Regina looked up, being ordered. "How?"
"Y'all got a phone, not me."
Regina looked down in her hands.
Had this been here the whole time?
"They'll have our asses over th'fireplace 'cause o'you, but it's better than goin' back." Dollface said, "We got work t'morrow. We'll get home 'round eight if I timed this right."
Regina nodded, quiet for once, and opened her iPhone.
"Dollface?"
"What?" her sister snapped.
Regina huffed, looking out the window, not quite ready to call Grampa and needing a distraction, "Can you tell me a story?"
"Why?"
Regina toiled with a lock of blue-black hair, shivering in the AC, "Well, I'd like one.
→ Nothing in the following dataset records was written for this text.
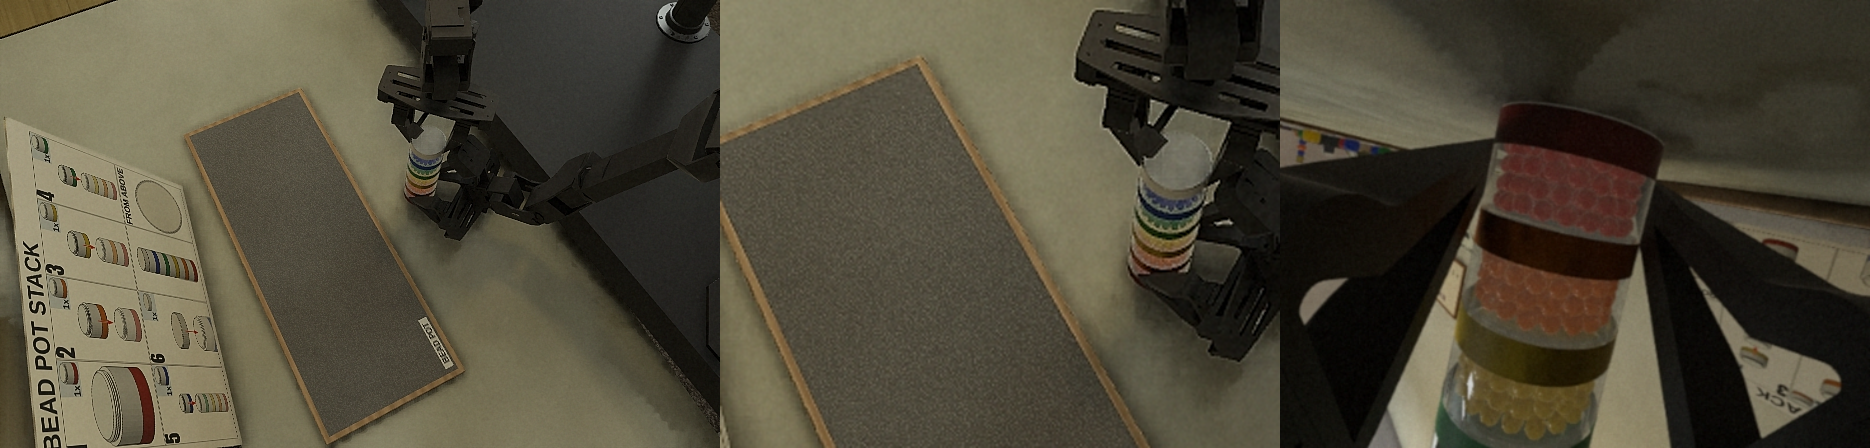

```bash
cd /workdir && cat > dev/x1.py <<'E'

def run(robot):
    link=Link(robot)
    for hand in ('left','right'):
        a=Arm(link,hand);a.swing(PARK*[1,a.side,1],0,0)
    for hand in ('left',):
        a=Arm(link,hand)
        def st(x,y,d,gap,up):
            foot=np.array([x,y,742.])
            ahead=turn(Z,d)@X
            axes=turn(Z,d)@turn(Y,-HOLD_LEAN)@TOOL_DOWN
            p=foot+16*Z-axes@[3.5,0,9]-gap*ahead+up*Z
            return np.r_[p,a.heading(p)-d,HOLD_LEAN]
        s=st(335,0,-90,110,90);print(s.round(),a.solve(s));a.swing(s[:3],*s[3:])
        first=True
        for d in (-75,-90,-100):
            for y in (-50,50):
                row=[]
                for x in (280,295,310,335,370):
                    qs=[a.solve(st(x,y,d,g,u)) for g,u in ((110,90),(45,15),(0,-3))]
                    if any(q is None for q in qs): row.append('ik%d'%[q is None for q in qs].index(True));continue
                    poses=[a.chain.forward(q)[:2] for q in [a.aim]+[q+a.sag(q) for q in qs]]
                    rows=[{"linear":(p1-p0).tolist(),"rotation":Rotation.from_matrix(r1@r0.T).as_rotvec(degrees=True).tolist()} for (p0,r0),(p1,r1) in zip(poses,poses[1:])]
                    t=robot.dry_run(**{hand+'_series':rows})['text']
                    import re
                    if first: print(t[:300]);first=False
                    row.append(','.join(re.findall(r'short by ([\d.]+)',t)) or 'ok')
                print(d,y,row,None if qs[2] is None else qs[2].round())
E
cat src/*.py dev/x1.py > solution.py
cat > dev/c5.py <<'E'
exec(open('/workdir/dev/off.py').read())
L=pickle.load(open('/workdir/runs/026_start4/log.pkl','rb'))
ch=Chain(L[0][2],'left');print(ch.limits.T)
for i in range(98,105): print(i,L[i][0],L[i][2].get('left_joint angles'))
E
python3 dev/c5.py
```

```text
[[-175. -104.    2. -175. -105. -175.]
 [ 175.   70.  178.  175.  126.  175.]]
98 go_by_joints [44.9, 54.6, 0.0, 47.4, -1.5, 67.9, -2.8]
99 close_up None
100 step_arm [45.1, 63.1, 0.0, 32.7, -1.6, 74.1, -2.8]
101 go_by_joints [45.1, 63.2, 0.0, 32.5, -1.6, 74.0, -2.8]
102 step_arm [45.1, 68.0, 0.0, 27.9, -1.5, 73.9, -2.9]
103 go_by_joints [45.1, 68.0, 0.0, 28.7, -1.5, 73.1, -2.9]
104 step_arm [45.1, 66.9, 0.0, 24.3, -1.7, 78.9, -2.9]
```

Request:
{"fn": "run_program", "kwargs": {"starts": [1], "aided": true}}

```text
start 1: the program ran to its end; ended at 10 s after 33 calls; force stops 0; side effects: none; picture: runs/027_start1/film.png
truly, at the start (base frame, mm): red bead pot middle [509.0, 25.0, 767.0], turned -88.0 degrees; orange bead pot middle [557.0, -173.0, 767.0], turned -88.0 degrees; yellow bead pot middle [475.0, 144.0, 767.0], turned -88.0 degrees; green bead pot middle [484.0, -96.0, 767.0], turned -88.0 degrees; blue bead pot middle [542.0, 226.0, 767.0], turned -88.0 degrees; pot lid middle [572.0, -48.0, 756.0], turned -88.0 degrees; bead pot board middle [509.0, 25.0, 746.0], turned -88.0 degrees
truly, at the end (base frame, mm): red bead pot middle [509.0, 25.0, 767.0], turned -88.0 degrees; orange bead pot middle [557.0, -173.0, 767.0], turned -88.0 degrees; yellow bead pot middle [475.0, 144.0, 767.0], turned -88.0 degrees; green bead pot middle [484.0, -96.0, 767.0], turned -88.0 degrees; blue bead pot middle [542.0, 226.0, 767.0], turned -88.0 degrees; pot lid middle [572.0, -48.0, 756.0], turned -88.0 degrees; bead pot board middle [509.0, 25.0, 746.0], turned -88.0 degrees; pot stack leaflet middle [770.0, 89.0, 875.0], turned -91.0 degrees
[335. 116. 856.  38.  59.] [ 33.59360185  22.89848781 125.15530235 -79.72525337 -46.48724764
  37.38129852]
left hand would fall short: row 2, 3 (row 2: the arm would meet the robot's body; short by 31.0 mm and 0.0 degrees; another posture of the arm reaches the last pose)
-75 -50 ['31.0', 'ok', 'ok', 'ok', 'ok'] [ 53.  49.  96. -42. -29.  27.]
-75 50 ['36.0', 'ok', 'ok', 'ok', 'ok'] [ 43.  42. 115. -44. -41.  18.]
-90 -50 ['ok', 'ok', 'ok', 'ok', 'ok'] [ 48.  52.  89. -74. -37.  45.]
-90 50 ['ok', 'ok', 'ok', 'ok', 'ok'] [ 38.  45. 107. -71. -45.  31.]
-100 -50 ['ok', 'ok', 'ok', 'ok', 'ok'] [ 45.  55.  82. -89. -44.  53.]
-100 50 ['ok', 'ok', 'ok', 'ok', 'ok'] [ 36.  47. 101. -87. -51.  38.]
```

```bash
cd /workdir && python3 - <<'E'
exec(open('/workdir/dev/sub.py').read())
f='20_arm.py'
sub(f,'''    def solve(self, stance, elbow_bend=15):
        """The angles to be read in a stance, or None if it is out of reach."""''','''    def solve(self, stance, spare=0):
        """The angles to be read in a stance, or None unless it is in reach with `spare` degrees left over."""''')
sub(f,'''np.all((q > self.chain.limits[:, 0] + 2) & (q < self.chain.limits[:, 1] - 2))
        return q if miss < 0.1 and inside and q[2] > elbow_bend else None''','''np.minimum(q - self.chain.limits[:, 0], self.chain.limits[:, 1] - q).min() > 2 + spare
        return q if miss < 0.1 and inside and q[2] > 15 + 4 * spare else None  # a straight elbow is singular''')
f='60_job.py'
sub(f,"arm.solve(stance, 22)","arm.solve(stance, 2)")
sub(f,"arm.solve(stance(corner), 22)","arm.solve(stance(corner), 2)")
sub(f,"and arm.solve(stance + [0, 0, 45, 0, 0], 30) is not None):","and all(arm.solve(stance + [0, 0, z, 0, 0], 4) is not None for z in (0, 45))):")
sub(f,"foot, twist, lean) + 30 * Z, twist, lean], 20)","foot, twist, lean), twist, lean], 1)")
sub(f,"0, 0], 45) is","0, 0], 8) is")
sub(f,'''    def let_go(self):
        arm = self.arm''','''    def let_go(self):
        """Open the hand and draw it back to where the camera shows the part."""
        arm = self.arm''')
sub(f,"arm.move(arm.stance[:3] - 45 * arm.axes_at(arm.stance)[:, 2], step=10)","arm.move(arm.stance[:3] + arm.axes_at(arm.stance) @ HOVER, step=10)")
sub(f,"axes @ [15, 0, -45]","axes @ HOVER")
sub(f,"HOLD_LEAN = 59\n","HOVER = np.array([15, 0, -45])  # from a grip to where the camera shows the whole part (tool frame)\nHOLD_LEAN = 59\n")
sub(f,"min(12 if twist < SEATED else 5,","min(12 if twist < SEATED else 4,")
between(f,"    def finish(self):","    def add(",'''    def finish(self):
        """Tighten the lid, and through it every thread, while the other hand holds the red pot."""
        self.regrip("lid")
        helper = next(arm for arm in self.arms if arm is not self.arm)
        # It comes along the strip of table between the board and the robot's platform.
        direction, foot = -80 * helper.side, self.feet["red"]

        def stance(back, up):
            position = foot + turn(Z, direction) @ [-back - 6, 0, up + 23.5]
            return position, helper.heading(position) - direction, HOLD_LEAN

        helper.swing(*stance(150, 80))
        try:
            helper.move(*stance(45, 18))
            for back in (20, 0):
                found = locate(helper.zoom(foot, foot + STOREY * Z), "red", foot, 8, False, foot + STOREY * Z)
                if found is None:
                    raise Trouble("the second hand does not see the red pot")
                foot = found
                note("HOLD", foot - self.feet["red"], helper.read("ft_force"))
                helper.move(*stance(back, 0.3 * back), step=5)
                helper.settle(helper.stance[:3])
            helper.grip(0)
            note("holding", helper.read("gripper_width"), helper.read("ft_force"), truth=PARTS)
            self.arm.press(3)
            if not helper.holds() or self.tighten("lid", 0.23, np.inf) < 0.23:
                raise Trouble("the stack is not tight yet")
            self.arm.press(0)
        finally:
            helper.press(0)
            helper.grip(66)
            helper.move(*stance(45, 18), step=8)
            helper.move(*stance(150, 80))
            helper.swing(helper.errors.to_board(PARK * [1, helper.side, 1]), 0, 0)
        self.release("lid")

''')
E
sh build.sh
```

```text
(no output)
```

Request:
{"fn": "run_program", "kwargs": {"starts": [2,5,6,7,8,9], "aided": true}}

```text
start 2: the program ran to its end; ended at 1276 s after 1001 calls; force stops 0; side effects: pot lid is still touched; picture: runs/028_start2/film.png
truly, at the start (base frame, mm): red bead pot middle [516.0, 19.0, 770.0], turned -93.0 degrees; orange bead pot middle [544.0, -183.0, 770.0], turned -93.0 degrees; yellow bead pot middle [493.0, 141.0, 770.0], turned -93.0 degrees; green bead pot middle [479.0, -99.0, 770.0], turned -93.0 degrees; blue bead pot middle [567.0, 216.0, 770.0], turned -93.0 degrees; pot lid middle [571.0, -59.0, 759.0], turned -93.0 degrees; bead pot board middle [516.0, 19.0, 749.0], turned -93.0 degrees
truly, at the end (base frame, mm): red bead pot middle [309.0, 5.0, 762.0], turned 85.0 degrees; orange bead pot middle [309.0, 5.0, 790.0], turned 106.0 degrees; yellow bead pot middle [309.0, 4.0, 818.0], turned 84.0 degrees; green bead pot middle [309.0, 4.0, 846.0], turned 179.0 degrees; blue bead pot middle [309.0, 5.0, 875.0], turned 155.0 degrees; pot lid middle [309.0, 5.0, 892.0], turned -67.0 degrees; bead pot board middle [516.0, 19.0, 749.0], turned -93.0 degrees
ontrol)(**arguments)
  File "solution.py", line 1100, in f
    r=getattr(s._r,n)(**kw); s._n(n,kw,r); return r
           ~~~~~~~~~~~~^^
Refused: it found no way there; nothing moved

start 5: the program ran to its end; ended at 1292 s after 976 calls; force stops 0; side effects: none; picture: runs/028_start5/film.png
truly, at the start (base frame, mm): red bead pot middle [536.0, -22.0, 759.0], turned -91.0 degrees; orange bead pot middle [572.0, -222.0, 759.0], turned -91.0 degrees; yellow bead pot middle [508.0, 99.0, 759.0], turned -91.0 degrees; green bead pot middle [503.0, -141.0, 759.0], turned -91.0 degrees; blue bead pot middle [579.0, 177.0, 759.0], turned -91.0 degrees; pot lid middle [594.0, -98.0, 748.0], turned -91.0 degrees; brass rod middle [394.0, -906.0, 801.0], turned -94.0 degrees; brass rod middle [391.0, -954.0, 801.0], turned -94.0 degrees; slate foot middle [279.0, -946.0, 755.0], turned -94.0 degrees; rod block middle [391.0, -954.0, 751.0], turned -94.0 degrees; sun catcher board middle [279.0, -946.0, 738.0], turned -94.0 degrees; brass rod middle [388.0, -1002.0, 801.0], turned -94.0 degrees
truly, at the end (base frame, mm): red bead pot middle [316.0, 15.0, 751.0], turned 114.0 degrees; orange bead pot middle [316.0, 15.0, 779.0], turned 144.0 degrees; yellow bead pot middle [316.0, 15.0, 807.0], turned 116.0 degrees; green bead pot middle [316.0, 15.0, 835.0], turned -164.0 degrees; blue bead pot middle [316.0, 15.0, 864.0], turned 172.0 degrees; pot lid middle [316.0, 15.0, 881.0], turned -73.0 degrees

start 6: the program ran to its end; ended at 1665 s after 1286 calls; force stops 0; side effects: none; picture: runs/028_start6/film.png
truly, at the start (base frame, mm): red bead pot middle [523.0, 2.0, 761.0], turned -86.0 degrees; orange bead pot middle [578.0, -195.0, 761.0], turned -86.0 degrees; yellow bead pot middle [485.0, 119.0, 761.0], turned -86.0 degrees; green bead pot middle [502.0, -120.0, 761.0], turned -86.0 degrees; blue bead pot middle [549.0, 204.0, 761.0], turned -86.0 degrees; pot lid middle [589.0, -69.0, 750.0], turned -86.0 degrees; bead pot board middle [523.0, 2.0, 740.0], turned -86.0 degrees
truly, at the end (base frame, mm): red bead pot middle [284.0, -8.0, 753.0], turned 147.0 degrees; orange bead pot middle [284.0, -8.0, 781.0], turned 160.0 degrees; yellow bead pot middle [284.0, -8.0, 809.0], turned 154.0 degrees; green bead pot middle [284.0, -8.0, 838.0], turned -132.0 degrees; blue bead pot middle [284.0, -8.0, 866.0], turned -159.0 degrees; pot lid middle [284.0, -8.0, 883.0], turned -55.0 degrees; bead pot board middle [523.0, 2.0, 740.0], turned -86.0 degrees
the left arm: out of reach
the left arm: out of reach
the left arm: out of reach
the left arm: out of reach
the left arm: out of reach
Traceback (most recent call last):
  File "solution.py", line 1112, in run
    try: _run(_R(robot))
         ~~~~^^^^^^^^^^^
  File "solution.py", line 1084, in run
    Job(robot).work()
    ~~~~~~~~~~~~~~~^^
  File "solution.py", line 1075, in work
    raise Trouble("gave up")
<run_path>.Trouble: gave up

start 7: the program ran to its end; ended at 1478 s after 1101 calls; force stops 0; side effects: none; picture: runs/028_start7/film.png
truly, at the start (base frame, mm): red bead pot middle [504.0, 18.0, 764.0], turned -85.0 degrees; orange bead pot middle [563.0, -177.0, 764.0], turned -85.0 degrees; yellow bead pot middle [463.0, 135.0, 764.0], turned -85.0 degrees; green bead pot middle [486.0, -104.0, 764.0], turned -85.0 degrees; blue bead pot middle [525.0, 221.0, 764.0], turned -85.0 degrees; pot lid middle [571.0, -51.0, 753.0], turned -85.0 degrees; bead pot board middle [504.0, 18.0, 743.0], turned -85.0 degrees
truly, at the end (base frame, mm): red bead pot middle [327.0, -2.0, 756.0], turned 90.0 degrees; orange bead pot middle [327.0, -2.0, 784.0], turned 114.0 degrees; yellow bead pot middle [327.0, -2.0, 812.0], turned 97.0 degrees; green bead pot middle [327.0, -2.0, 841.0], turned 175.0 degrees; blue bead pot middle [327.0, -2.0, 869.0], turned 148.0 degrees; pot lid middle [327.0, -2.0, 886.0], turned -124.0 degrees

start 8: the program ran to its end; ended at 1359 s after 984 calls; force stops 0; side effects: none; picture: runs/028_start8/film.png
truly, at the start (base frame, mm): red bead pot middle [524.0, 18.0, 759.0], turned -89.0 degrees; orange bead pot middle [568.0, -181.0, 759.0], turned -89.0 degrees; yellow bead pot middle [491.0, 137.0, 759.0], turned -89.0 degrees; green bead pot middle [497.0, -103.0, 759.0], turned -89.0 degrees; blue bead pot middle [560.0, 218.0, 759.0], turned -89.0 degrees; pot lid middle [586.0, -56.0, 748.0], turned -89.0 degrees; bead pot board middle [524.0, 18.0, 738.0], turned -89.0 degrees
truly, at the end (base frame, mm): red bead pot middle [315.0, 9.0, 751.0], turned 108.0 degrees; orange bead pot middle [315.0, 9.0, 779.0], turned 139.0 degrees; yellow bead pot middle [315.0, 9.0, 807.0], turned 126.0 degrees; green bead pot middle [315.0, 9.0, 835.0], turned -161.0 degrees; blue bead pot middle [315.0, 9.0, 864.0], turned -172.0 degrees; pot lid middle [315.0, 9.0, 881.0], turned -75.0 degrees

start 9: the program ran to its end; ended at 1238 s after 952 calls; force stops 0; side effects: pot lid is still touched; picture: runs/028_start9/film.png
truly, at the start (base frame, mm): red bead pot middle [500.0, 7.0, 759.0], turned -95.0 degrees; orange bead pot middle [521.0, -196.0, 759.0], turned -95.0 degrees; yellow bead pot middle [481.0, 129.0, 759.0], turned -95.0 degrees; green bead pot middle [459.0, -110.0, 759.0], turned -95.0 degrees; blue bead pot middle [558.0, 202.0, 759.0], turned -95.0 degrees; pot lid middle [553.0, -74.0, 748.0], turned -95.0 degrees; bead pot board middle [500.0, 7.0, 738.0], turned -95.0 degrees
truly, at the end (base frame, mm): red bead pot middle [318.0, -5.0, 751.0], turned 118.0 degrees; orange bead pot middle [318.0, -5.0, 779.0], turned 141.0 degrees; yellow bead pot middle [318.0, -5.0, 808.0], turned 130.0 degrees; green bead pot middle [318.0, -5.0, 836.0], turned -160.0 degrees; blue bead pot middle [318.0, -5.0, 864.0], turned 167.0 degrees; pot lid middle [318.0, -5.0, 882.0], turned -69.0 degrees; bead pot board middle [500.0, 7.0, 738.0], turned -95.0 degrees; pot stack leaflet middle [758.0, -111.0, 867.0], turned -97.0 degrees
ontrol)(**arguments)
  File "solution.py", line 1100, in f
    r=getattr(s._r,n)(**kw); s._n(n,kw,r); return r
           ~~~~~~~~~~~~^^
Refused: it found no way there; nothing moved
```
Like the scary ones you told me."
Dollface side-eyed Regina, "Ya didn't sleep fer days after I told ya 'bout Siren Head."
"Well, I know, but I'd like to hear another one." Regina said, "And it's just too quiet in here."
Dollface sighed, turning the AC unit off and turning up the volume, and ignored Regina.
Grumbling, Regina looked at the bag of quarters she'd been handed for when they found a payphone.
Wait, that's not right. She'd had something else.
But what was it?
Frustrated, Regina clenched the handful of change, trying to figure out what was wrong here.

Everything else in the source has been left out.